和奏:なりたかった将来の夢としては全然、違う大人になってますね。バンドを始めたときは全国各地のライブハウスをいっぱいにできるロックバンドでい続けようとかもあったけど、今はそれとは違う未来が自分の現在地点で。でもそれで悪い生き方をしてるとは思わないし、「ハヤテ」の問いかけで言うならば…自分がなりたいものに向かって行ける、そんな自分でいるか、って問われると、自分は今そういうモードにやっと帰ってきたなっていうのはすごくある。だから今は、この曲もちゃんと歌える、うん。

──今月末にロフトヘヴンのグランドピアノ1台でこの曲やいろいろな曲が聴けるのは本当に楽しみですね。和奏くん、どう歌を届けるんだろうって。
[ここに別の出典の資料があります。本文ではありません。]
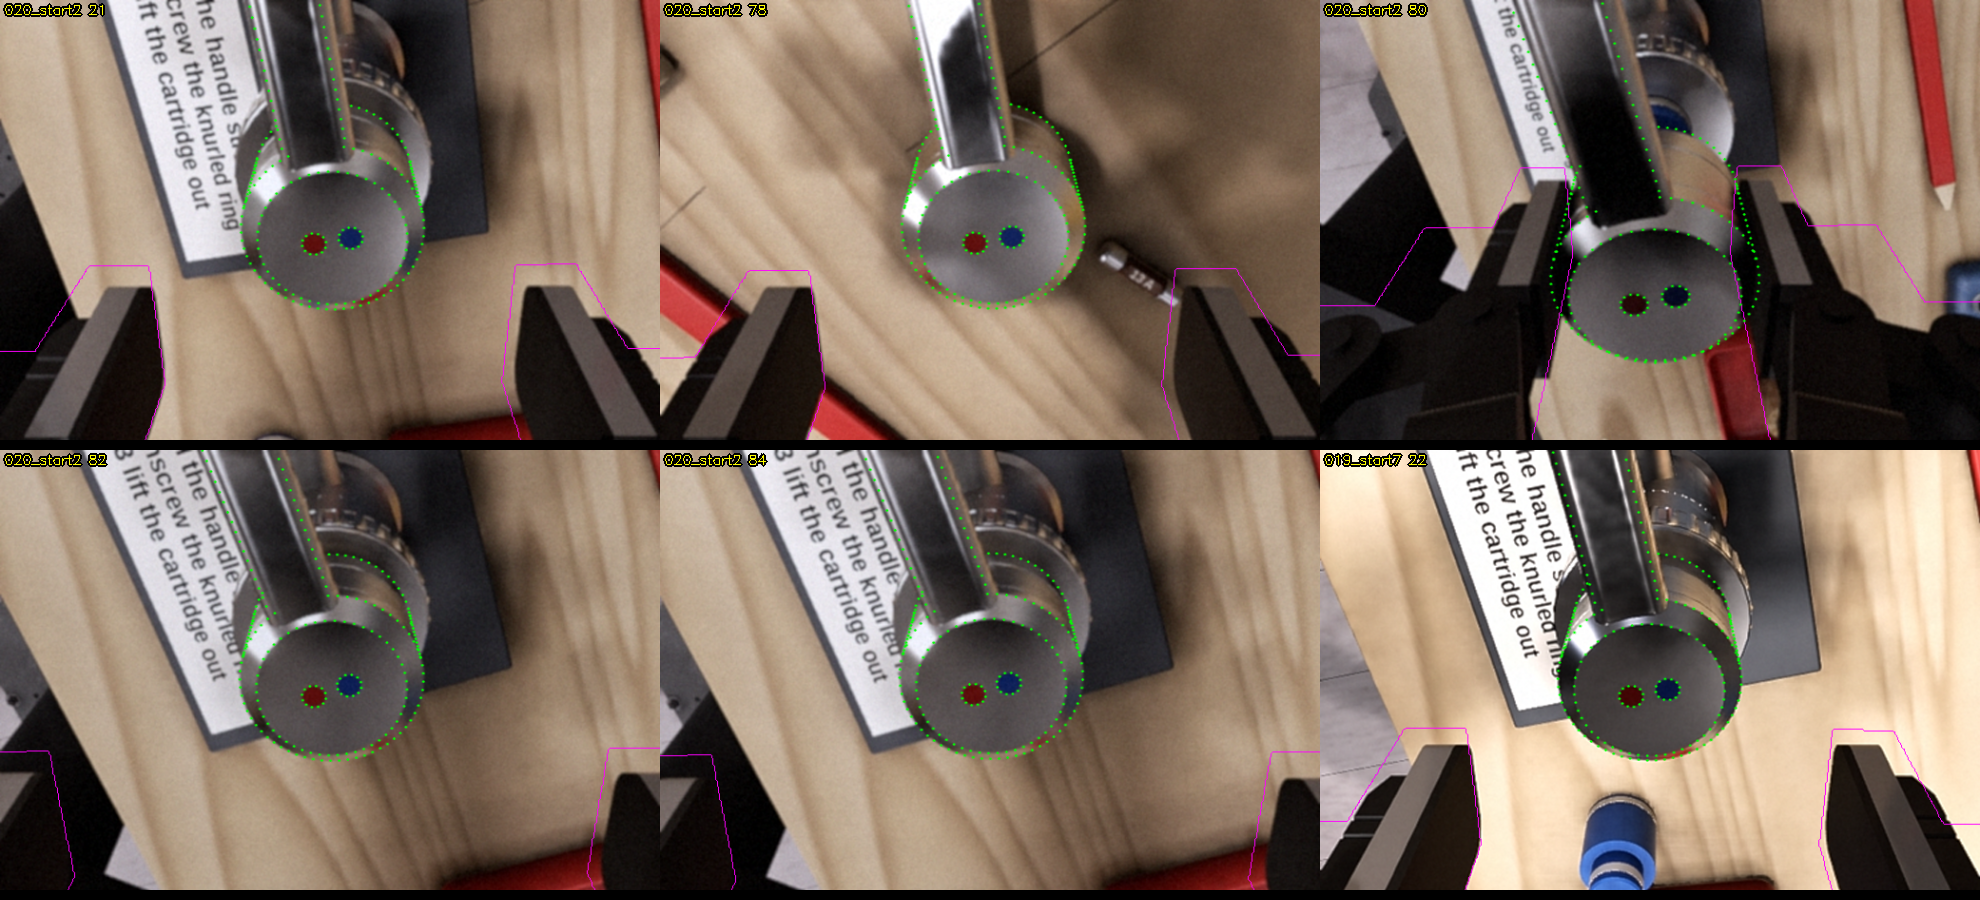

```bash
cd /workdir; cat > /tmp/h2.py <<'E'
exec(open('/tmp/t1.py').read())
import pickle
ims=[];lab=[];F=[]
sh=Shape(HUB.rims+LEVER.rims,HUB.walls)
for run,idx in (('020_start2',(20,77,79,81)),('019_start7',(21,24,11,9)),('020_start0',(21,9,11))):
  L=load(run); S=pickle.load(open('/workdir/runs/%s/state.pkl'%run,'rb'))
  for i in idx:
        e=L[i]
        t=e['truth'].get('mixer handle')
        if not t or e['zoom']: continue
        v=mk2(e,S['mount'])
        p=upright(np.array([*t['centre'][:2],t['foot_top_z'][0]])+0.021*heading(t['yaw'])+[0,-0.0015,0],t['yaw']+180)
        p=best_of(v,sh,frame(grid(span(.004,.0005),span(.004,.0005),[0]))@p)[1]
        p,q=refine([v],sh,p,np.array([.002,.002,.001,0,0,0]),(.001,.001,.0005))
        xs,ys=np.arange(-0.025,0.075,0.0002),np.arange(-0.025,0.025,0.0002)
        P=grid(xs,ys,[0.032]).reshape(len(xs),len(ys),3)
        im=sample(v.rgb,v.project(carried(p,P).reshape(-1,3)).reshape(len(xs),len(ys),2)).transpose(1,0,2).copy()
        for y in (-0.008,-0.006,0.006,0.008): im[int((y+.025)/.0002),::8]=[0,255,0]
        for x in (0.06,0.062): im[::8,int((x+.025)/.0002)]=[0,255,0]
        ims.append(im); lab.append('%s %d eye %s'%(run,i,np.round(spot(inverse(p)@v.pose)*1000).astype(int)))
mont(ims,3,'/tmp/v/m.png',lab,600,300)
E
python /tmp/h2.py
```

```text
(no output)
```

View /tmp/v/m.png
和奏:うん、基本的には作品とリンクする内容で(ライブを)演りたいなと思ってますね、僕はグランドピアノ1台で。ロフト系列がグランドピアノがある小屋(=ライブハウス)を作ってくれたのがすごく嬉しくて。

ロフトスタッフ:そのピアノ自体もずいぶんと歴史があって、すごくヴィンテージなグランドピアノなんですよ。

和奏:そうなんだ、それをガッツリ弾かせてもらうっていうのは楽しみだなぁ。この日は山陰のhommeっていうバンドのアキヤマヒロキくんがゲストでいるんだけど、彼が僕のピアノを好きでいてくれて、彼のバンドで僕もピアノを弾いたりしてるから(この日も)何か一緒にやりたいなと思ってるかな。それと僕のミュージシャン人生においてロフトグループとはたくさんの思い出というか(笑)、そこで育ててもらったようなところがあって。(ノーリグでは)ツアーは下北沢シェルターがスタートっていうのがほとんどだったし、最後にロフトでイベントもやらせてもらったり、いっぱいあるから。自分の大事な作品がリリースのタイミングで、ロフトの名前がついた場所で演らせてもらうのは感慨深いですね。(現在ロフトがある歌舞伎町に移転する前に)西新宿にあったロフトのスケジュールを高校生のときに(雑誌等で)見ながら“何だ、ここ〜!!”って想像してたあのときの僕から、今も地続きですから(笑)。